I would guess that you're down to a compromise:

  1. Create a script called ~/scripts/myscript
  2. Do the sudoers.d thing described earlier if that requires root access
  3. The first line should be a shebang for bash
  4. Use redirection to send the output(s) to a log file
command >> /var/log/myscript.log 2>&1

This should send both STDOUT and STDERR to the same file. There might be a way of directing the logs to the ~/.octoprint/logs folder so that they appear in the Settings -> Logs listing. And there's nothing to prevent you from redirecting to the existing ~/.octoprint/logs/octoprint.log file itself, to be honest.

Otherwise, you might have to write something like a plugin.

You might be able to take advantage of any existing plugin which does notifications, especially from a command line. So perhaps growl or MQTT might be the way to go.








WOW -thanks.
That is a lot of leads to follow!
I was wondering about the text message thing for another project of mine so these are really great.
The right way to do this would be a plugin. I should probably learn how to do that anyway.
I found a document that has two different levels of plugin instruction. I plan to make use of those soon.

Thanks again,
James

For example, you might growl (prowl) from that script.

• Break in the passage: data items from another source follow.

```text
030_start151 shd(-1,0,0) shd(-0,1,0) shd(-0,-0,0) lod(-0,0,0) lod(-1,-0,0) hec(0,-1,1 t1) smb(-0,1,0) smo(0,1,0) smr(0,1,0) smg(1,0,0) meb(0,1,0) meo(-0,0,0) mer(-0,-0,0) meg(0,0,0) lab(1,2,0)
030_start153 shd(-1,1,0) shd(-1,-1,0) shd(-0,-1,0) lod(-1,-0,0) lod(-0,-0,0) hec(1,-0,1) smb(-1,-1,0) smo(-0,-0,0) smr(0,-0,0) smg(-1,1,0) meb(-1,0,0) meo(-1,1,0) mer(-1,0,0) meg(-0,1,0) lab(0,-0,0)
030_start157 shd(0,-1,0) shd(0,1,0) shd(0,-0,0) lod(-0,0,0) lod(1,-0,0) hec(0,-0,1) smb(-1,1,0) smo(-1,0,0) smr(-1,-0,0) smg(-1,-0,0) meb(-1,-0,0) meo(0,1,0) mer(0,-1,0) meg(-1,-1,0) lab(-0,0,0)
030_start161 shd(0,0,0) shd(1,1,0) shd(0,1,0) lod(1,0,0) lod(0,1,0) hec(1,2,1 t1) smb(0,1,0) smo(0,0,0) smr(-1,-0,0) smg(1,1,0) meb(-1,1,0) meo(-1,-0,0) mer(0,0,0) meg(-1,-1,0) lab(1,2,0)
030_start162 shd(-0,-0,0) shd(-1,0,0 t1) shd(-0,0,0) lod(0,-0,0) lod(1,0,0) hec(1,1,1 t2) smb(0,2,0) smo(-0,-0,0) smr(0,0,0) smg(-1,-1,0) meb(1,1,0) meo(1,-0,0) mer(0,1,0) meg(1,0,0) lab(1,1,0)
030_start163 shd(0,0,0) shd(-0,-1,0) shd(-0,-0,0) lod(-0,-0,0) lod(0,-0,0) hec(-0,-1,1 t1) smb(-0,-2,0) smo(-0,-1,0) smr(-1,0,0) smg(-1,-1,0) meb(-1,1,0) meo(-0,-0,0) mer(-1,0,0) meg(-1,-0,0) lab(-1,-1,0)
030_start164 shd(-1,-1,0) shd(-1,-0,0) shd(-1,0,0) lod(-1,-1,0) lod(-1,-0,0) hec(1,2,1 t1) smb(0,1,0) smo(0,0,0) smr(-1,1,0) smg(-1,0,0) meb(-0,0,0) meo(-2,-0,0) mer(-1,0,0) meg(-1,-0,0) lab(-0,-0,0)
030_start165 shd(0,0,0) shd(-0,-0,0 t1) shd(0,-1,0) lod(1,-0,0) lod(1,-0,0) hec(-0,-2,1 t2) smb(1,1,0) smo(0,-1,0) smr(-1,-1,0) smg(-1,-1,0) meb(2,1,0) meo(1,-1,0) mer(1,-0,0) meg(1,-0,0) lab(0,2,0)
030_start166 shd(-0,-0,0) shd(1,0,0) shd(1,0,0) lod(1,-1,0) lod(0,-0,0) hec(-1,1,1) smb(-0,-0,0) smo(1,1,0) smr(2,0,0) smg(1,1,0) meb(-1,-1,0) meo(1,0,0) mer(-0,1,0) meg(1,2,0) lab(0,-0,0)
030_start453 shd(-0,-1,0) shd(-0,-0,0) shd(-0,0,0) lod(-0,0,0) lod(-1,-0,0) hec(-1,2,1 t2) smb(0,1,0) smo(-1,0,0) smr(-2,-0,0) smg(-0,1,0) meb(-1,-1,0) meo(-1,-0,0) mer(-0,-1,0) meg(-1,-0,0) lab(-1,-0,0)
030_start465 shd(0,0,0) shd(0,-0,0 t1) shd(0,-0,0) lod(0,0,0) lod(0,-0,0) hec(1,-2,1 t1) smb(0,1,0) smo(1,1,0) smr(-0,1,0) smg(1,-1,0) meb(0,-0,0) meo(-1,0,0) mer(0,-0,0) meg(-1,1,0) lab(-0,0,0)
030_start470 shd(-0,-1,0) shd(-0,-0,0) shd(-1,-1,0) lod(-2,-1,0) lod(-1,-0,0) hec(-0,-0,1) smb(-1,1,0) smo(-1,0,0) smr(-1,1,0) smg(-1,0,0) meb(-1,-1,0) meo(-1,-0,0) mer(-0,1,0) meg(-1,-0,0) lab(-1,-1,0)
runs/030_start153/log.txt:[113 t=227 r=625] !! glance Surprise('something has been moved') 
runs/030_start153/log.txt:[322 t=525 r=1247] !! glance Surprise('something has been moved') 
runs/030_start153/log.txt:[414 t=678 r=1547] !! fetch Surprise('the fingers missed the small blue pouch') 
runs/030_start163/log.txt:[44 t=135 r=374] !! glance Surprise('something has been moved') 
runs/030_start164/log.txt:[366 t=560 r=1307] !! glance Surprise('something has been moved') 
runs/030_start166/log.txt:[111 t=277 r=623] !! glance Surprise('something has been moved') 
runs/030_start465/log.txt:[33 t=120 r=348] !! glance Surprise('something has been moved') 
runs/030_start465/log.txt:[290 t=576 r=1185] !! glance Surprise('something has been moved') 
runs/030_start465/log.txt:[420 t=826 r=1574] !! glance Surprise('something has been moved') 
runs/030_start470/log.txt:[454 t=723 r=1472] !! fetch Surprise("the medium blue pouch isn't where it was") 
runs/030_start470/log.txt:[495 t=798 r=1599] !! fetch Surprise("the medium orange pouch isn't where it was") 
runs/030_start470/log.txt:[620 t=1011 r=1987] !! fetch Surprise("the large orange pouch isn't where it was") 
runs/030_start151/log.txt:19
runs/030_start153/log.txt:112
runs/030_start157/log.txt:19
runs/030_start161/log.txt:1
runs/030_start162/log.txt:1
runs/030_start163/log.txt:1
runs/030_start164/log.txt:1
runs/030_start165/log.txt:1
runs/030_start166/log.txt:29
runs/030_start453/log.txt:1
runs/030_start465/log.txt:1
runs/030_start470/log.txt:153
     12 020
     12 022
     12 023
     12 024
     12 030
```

./prowl.pl -apikeyfile=prowl_key.txt -event="Some Topic" -notification="Hello from RasPi"

In this case instead of saying hello, you'd first store the output from earlier into a variable and then throw it to prowl.

That's going to take some looking up. I am not familiar with growl. This is going to take some time.

Take your time. I'm mostly teaching you that there are numerous ways of communicating data between any two endpoints.